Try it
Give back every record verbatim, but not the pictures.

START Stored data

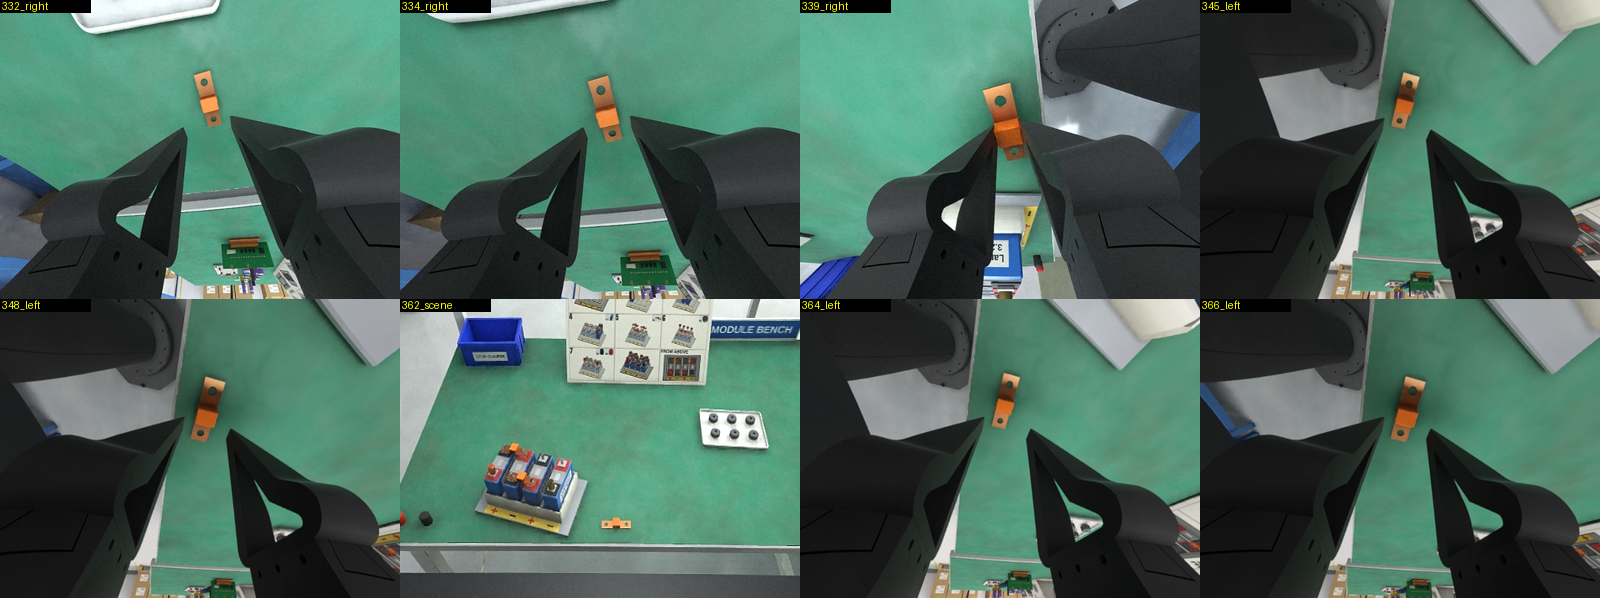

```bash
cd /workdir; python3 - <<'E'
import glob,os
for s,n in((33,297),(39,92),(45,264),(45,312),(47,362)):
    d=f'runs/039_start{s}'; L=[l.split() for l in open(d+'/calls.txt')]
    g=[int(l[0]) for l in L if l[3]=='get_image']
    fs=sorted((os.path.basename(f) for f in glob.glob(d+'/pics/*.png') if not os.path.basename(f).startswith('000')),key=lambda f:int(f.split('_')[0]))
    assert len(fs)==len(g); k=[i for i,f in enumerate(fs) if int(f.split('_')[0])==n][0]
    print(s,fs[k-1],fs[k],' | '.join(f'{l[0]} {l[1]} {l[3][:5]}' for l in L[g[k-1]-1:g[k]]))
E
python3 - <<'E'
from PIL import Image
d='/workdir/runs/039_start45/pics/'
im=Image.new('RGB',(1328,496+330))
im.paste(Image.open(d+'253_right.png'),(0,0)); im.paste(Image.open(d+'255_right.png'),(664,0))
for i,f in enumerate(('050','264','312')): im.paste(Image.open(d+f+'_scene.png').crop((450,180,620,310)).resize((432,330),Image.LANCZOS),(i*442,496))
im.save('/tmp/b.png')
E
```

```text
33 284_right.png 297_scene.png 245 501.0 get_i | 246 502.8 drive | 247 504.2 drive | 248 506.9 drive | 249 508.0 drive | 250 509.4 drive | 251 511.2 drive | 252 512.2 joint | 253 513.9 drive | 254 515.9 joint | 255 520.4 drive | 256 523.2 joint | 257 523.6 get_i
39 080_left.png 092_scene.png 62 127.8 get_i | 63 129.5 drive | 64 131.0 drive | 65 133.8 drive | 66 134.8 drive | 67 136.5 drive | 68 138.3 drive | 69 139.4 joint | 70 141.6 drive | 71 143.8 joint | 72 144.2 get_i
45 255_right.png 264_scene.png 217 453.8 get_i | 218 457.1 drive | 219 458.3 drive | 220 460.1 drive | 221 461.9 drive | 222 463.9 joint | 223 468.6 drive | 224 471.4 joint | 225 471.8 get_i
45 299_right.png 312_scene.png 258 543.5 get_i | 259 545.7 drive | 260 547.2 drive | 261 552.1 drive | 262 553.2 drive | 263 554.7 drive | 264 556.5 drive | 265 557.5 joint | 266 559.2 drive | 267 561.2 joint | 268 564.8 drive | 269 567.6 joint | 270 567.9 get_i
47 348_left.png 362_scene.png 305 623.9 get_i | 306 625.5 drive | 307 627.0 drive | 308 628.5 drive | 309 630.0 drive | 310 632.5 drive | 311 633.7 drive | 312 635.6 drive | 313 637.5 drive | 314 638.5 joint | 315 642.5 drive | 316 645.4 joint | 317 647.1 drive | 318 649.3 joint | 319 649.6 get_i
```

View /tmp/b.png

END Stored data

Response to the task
```bash
cd /workdir; python3 - <<'E'
import glob,os
for s,n in((33,297),(39,92),(45,264),(45,312),(47,362)):
    d=f'runs/039_start{s}'; L=[l.split() for l in open(d+'/calls.txt')]
    g=[int(l[0]) for l in L if l[3]=='get_image']
    fs=sorted((os.path.basename(f) for f in glob.glob(d+'/pics/*.png') if not os.path.basename(f).startswith('000')),key=lambda f:int(f.split('_')[0]))
    assert len(fs)==len(g); k=[i for i,f in enumerate(fs) if int(f.split('_')[0])==n][0]
    print(s,fs[k-1],fs[k],' | '.join(f'{l[0]} {l[1]} {l[3][:5]}' for l in L[g[k-1]-1:g[k]]))
E
python3 - <<'E'
from PIL import Image
d='/workdir/runs/039_start45/pics/'
im=Image.new('RGB',(1328,496+330))
im.paste(Image.open(d+'253_right.png'),(0,0)); im.paste(Image.open(d+'255_right.png'),(664,0))
for i,f in enumerate(('050','264','312')): im.paste(Image.open(d+f+'_scene.png').crop((450,180,620,310)).resize((432,330),Image.LANCZOS),(i*442,496))
im.save('/tmp/b.png')
E
```

```text
33 284_right.png 297_scene.png 245 501.0 get_i | 246 502.8 drive | 247 504.2 drive | 248 506.9 drive | 249 508.0 drive | 250 509.4 drive | 251 511.2 drive | 252 512.2 joint | 253 513.9 drive | 254 515.9 joint | 255 520.4 drive | 256 523.2 joint | 257 523.6 get_i
39 080_left.png 092_scene.png 62 127.8 get_i | 63 129.5 drive | 64 131.0 drive | 65 133.8 drive | 66 134.8 drive | 67 136.5 drive | 68 138.3 drive | 69 139.4 joint | 70 141.6 drive | 71 143.8 joint | 72 144.2 get_i
45 255_right.png 264_scene.png 217 453.8 get_i | 218 457.1 drive | 219 458.3 drive | 220 460.1 drive | 221 461.9 drive | 222 463.9 joint | 223 468.6 drive | 224 471.4 joint | 225 471.8 get_i
45 299_right.png 312_scene.png 258 543.5 get_i | 259 545.7 drive | 260 547.2 drive | 261 552.1 drive | 262 553.2 drive | 263 554.7 drive | 264 556.5 drive | 265 557.5 joint | 266 559.2 drive | 267 561.2 joint | 268 564.8 drive | 269 567.6 joint | 270 567.9 get_i
47 348_left.png 362_scene.png 305 623.9 get_i | 306 625.5 drive | 307 627.0 drive | 308 628.5 drive | 309 630.0 drive | 310 632.5 drive | 311 633.7 drive | 312 635.6 drive | 313 637.5 drive | 314 638.5 joint | 315 642.5 drive | 316 645.4 joint | 317 647.1 drive | 318 649.3 joint | 319 649.6 get_i
```

View /tmp/b.png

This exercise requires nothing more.